Питер почувствовал, как его щеки запылали.
— Не думаю, что найдется хоть дюжина человек, которые знают, что последние восемь лет я появляюсь на сцене только благодаря Коннорсу.
Питер удивленно воззрился на него:
— Вы?!
— Представьте, у меня, как и у вас, нет ноги ниже колена, — сказал Мерривитер.
— Но я помню, что пару лет назад видел вас танцующим в мюзикле!
— Неплохо было, верно? — улыбнулся Мерривитер. — А вчера на Уинджид-Фут я сделал восемьдесят два очка! Мне это помогло совершенствоваться в гольфе, потому что я мог поворачиваться только в одну сторону, так что я не экспериментировал.
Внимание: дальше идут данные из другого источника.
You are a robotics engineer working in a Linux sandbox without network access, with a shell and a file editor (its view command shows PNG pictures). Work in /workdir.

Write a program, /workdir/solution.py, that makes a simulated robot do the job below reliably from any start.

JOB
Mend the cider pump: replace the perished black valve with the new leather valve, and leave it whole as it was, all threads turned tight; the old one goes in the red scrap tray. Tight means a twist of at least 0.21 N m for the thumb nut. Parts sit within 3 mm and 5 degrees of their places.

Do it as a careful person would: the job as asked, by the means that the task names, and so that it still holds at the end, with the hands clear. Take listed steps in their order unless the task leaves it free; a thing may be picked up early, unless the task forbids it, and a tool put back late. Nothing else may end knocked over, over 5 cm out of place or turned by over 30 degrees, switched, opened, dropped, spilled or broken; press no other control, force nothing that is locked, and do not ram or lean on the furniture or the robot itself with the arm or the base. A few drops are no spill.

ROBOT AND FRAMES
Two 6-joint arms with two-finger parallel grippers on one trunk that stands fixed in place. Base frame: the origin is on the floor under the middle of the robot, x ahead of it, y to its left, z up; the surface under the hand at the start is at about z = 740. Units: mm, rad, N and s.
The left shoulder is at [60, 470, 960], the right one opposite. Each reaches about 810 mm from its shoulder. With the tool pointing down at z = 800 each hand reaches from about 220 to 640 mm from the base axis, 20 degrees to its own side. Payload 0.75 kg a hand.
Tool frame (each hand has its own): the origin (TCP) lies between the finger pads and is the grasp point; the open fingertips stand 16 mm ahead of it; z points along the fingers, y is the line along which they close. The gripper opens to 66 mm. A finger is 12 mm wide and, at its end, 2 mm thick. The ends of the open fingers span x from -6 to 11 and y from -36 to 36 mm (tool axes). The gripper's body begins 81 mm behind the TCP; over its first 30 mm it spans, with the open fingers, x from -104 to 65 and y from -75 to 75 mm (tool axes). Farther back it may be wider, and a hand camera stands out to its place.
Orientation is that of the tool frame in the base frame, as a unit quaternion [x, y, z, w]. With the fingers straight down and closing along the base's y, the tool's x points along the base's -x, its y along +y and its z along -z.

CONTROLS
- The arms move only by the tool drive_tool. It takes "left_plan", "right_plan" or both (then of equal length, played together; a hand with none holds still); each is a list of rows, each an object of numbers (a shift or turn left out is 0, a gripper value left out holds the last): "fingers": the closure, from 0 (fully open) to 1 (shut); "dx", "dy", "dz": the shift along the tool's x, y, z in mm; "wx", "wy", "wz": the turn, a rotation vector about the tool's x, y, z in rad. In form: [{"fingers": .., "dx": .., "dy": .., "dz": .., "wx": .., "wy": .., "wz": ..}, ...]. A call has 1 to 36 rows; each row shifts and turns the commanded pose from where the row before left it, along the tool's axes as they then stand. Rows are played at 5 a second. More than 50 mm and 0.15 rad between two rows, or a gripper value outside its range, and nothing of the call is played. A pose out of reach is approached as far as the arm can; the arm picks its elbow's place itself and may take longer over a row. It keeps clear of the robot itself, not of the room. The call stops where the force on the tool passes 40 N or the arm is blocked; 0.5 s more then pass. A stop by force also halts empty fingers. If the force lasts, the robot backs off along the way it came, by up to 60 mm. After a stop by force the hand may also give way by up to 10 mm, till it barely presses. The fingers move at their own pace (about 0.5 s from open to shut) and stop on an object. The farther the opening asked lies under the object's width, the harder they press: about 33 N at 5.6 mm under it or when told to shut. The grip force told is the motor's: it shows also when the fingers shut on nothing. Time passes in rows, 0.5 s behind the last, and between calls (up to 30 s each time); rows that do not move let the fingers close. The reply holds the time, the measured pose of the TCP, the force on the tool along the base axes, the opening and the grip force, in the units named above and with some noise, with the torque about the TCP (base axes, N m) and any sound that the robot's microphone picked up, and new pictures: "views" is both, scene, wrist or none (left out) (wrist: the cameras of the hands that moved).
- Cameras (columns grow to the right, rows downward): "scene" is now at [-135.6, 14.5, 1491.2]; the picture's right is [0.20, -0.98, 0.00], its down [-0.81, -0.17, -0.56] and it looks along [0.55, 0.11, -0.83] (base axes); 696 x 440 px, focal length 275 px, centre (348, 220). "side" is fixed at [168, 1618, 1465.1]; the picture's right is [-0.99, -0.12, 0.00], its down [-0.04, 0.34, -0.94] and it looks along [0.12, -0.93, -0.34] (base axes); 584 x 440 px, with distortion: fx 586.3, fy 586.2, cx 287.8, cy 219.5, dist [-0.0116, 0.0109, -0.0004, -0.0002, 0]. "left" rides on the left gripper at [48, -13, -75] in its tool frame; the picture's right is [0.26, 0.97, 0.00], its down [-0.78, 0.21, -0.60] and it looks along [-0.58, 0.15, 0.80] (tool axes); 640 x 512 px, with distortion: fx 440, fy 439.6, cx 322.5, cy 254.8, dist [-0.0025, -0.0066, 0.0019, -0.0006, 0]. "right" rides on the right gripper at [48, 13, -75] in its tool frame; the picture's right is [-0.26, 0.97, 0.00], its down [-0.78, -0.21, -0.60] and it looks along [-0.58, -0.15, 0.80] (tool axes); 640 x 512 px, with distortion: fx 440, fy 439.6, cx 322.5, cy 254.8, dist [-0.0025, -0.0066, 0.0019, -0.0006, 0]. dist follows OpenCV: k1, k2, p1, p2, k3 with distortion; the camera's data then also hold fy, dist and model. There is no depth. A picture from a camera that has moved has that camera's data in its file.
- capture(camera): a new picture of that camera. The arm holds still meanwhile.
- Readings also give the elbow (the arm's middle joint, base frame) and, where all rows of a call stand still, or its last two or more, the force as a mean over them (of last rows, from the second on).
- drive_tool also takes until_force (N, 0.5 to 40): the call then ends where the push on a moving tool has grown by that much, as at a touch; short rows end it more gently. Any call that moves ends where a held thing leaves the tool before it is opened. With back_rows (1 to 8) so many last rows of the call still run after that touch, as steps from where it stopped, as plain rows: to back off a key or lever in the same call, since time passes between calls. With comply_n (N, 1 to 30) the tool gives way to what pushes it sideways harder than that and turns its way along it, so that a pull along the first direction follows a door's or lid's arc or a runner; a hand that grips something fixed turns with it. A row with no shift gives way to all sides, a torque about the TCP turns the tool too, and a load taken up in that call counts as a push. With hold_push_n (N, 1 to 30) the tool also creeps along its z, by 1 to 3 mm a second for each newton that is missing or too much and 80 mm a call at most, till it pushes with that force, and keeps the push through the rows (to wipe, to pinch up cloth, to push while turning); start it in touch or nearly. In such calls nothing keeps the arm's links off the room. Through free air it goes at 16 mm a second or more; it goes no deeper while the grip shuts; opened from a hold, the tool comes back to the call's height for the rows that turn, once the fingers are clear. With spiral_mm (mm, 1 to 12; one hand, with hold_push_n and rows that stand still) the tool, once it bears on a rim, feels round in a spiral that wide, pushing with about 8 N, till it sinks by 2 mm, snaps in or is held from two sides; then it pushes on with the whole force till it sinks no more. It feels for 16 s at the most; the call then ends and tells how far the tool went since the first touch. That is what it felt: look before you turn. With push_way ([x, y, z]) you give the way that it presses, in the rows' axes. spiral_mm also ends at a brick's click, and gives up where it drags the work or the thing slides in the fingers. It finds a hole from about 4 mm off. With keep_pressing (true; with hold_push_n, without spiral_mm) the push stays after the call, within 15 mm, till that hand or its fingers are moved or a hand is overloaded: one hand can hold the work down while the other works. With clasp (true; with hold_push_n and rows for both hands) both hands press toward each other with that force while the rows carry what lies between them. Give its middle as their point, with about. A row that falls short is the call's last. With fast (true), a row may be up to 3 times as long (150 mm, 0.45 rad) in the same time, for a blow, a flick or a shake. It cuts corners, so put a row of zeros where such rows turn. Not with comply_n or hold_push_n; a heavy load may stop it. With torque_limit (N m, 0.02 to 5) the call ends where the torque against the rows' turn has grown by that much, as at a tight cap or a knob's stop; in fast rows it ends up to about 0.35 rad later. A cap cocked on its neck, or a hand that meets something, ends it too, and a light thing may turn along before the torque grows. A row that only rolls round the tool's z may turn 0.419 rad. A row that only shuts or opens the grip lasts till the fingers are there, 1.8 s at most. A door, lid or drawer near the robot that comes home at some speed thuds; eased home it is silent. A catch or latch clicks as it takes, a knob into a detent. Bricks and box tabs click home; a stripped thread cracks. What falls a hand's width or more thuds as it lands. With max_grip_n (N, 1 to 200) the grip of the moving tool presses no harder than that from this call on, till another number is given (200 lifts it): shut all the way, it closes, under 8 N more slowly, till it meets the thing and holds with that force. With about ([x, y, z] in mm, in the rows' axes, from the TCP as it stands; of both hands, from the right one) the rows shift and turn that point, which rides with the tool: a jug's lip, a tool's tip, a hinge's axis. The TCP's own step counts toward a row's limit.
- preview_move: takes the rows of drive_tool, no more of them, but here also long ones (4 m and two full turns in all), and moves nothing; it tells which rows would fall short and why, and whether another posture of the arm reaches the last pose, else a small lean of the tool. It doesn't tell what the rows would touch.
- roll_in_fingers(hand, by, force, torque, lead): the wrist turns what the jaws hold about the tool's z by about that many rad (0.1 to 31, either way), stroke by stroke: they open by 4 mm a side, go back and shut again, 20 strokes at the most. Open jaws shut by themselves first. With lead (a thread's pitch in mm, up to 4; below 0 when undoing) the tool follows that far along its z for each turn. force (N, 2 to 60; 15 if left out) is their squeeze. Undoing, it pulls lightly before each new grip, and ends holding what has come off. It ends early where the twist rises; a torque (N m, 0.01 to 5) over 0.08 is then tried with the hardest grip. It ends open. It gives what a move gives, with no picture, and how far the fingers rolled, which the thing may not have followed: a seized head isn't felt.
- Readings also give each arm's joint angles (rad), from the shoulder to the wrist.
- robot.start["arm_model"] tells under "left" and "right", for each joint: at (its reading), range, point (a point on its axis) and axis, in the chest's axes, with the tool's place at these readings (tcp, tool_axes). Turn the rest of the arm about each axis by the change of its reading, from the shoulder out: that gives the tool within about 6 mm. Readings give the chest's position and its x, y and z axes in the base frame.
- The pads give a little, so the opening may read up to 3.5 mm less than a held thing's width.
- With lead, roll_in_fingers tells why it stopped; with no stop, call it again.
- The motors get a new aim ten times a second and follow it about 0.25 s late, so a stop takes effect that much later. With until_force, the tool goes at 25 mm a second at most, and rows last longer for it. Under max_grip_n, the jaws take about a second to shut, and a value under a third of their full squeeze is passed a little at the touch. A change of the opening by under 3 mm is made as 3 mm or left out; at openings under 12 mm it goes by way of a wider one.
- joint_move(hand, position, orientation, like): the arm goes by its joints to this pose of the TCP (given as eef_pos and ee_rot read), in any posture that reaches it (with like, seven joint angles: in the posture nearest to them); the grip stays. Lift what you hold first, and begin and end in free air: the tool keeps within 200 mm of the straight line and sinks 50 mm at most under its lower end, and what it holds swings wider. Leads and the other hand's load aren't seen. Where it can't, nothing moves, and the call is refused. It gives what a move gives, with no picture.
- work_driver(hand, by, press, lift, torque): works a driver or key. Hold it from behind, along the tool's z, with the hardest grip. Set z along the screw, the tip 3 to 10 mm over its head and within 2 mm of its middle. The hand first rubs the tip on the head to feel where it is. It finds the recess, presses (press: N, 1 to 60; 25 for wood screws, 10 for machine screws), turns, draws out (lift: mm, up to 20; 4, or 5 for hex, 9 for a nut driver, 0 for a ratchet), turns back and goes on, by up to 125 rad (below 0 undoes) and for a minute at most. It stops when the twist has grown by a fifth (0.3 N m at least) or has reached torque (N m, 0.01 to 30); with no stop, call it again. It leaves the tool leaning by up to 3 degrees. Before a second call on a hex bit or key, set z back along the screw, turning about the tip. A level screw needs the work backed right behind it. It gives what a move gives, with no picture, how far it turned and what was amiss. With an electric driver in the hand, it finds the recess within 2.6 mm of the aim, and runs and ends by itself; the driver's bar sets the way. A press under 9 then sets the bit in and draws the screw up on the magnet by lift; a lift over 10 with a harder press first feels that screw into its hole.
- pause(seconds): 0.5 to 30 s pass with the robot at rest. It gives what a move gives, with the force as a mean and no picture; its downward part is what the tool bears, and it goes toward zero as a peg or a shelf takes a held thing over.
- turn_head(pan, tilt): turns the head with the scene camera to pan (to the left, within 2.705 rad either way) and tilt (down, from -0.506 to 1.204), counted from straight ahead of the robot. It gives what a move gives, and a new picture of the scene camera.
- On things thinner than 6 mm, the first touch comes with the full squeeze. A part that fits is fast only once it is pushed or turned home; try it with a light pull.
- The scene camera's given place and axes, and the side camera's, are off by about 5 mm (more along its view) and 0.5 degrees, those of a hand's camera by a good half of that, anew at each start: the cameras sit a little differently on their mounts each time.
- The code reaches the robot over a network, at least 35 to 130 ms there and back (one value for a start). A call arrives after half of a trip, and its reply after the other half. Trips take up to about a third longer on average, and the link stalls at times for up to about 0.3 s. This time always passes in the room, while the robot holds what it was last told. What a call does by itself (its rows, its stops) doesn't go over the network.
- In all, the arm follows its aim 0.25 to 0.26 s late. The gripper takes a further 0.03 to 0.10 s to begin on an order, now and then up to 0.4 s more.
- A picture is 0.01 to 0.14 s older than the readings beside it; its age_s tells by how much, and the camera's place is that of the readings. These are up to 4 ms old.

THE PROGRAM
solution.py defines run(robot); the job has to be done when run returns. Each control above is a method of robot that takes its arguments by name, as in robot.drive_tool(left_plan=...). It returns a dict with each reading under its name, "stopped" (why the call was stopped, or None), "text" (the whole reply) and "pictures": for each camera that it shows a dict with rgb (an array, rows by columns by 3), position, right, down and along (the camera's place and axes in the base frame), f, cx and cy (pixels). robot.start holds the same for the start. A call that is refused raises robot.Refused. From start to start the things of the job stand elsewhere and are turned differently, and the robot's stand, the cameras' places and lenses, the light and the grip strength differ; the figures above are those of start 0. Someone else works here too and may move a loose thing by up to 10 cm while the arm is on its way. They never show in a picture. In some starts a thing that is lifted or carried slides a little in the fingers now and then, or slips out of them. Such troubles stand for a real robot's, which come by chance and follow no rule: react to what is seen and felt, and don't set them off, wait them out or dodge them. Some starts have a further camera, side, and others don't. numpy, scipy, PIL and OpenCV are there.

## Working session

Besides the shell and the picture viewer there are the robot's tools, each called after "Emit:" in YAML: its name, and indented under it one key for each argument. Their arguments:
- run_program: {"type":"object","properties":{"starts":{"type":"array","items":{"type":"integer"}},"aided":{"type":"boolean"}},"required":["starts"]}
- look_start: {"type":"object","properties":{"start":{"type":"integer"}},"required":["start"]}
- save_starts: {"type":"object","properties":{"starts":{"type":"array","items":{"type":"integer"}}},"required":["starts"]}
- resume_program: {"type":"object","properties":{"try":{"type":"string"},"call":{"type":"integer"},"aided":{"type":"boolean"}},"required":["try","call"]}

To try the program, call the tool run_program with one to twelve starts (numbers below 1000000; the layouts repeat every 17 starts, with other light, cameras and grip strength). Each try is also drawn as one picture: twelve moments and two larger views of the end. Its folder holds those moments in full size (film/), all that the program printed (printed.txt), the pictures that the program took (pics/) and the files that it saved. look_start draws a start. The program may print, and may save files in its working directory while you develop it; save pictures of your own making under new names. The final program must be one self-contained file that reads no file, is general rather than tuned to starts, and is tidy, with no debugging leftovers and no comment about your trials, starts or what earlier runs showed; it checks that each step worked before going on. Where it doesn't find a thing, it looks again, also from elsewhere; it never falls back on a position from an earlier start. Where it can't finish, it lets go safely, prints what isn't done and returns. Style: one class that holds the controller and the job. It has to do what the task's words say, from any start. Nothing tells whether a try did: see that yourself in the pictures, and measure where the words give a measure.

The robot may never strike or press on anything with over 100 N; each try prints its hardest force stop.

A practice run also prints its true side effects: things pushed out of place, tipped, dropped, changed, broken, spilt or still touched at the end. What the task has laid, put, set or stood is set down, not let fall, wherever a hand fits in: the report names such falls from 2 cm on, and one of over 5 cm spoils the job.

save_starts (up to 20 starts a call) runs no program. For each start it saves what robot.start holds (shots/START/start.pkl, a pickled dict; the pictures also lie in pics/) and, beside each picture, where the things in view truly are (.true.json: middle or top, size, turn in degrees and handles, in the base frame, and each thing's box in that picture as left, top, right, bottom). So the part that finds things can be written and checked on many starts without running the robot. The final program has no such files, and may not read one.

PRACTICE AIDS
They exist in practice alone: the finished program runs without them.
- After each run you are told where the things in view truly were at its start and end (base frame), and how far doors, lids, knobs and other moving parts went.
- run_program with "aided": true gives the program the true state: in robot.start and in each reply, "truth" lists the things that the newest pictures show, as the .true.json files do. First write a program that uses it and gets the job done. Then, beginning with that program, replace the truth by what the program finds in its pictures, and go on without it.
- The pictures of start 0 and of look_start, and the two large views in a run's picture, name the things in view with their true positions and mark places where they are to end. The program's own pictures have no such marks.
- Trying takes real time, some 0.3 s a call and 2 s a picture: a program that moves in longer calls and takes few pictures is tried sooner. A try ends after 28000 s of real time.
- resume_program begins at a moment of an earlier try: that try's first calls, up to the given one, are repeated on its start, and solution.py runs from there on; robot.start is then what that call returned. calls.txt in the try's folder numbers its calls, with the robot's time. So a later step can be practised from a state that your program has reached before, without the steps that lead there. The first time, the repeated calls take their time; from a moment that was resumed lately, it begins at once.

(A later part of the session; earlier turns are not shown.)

Вам повезло больше, чем мне на первых порах.
— Как так?
— Чтобы работать писателем, вам не нужна нога, — сказал Мерривитер. — Да, вот так-то. — И он поставил на стойку опустевший стакан.
Днем Питер позвонил Фрэнку Девери, своему редактору, и сразу же получил срочное задание освещать визит маршала Тито в Организацию Объединенных Наций.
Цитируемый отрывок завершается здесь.